This report is written by John Andrews of the Guardian staff, and two guest writers from the Jordan Times.
King Hussein is now in his 27th year on Jordan’s throne, a charismatic survivor who at the age of 43 has outlasted every other leader, party and faction in the Arab world.
The fact that the Hashemite dynasty today rules a country of relative prosperity and stability is one of the paradoxes of modern history. Jordan has suffered from four major Arab-Israeli wars; it has been buffeted externally by the rise of Naserism, Arab socialism and Baathism; it has been wracked by a savage internal conflict with the Palestinian guerrillas in September 1970 and again in 1971.
Yet King Hussein, who saw his grandfather King Abdullah assassinated and who has escaped several assassination plots himself, is now transformed from the anachronistic pariah of a revolutionary Arab world to a respected statesman in an Arab world moving from rhetoric to pragmatism.
Part of his achievement, no doubt, is due to the evolution of the region as a whole. But credit is also due to the King’s qualities of personal bravery and political astuteness. Jordan is still basically a “moderate” ally of America and the west; but she can now boast good relations with her “radical neighbours,” Syria and Iraq, and even with the Palestine Liberation Organisation. For perhaps the first time in her short history, Jordan is part of the Arab mainstream.

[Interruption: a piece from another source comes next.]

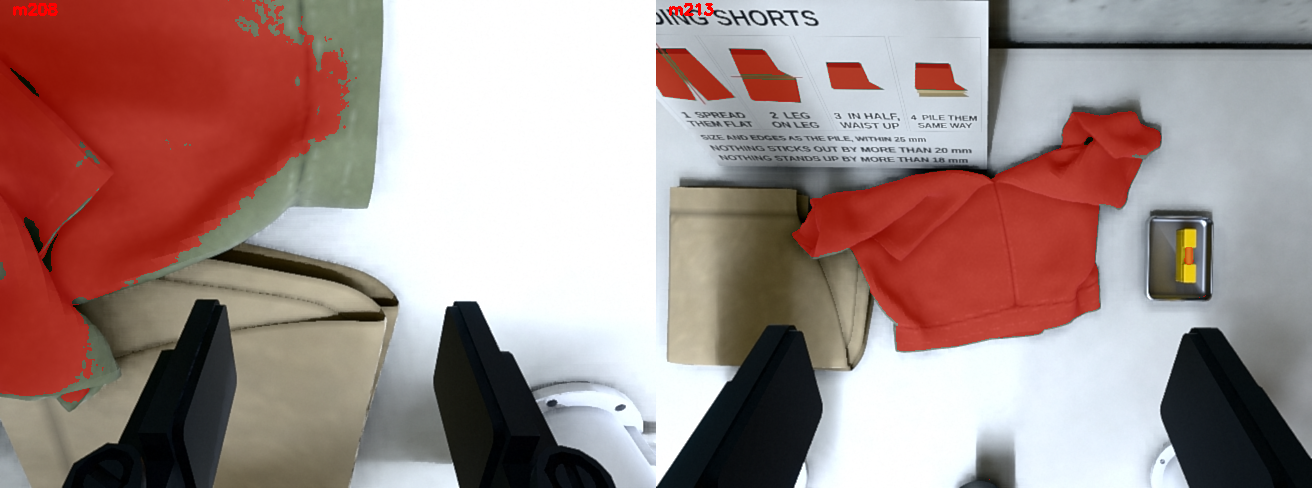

Ironically, the trigger for this development was the careless assumption by the United States that Jordan would both approve and join the Camp David peace process and the consequent Egypt-Israel peace treaty of March this year. The assumption was disastrously ill founded. While conscious of the American financial and military aid which has secured his throne for much of the previous two decades, the King could see little benefit from arrangements under which Israel made so few concessions over the West Bank and East Jerusalem territory seized from Jordan in the 1967 war.